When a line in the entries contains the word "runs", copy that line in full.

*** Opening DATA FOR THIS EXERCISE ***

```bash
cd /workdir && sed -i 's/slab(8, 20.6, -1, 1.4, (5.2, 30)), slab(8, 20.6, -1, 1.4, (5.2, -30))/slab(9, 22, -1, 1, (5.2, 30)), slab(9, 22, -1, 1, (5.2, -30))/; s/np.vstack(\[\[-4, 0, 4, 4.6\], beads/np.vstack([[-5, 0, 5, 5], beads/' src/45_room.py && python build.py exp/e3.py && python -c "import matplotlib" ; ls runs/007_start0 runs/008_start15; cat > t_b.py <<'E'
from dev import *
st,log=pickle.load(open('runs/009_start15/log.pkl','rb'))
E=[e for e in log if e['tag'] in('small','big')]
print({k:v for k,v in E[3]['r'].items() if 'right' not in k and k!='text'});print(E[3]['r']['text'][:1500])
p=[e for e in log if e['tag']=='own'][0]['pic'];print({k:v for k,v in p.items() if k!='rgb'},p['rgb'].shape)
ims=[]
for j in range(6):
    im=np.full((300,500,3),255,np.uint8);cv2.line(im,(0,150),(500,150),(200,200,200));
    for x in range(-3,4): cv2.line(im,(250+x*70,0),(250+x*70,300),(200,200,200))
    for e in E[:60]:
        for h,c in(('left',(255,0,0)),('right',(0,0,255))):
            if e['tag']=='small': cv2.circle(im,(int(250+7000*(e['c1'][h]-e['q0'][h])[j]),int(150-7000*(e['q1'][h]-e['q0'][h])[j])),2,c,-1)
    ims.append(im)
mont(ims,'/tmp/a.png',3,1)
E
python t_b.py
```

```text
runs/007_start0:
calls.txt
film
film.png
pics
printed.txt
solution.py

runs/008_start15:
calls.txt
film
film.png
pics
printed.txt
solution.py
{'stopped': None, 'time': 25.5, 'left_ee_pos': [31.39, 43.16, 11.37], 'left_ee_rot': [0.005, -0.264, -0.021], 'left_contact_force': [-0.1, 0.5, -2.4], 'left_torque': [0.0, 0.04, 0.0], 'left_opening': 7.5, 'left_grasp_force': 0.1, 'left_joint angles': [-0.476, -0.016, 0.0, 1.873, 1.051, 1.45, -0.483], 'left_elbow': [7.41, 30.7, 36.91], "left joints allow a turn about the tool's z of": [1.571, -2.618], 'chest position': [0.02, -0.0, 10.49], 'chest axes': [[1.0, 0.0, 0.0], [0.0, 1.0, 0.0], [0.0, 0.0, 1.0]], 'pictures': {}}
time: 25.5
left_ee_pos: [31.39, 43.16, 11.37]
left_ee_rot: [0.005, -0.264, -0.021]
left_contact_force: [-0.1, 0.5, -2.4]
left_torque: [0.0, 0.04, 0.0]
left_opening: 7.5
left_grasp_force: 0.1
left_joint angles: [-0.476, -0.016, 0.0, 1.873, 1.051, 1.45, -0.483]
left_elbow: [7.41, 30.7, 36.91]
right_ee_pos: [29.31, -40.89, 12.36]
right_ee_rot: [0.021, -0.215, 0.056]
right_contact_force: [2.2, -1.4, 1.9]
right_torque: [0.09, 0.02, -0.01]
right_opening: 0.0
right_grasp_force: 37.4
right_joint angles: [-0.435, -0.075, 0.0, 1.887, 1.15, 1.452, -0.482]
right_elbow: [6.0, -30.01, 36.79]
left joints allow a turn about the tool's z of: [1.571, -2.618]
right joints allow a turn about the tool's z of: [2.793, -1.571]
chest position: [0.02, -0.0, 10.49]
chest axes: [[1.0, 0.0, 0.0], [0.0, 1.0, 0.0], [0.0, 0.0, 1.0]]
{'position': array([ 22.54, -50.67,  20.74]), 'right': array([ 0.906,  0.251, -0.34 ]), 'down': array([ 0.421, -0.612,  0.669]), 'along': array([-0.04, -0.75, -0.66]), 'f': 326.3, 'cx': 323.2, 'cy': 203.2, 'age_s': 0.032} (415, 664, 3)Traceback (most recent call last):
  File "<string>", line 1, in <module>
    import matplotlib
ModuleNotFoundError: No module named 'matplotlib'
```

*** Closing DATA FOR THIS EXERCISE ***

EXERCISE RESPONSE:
cd /workdir && sed -i 's/slab(8, 20.6, -1, 1.4, (5.2, 30)), slab(8, 20.6, -1, 1.4, (5.2, -30))/slab(9, 22, -1, 1, (5.2, 30)), slab(9, 22, -1, 1, (5.2, -30))/; s/np.vstack(\[\[-4, 0, 4, 4.6\], beads/np.vstack([[-5, 0, 5, 5], beads/' src/45_room.py && python build.py exp/e3.py && python -c "import matplotlib" ; ls runs/007_start0 runs/008_start15; cat > t_b.py <<'E'
st,log=pickle.load(open('runs/009_start15/log.pkl','rb'))
runs/007_start0:
runs/008_start15:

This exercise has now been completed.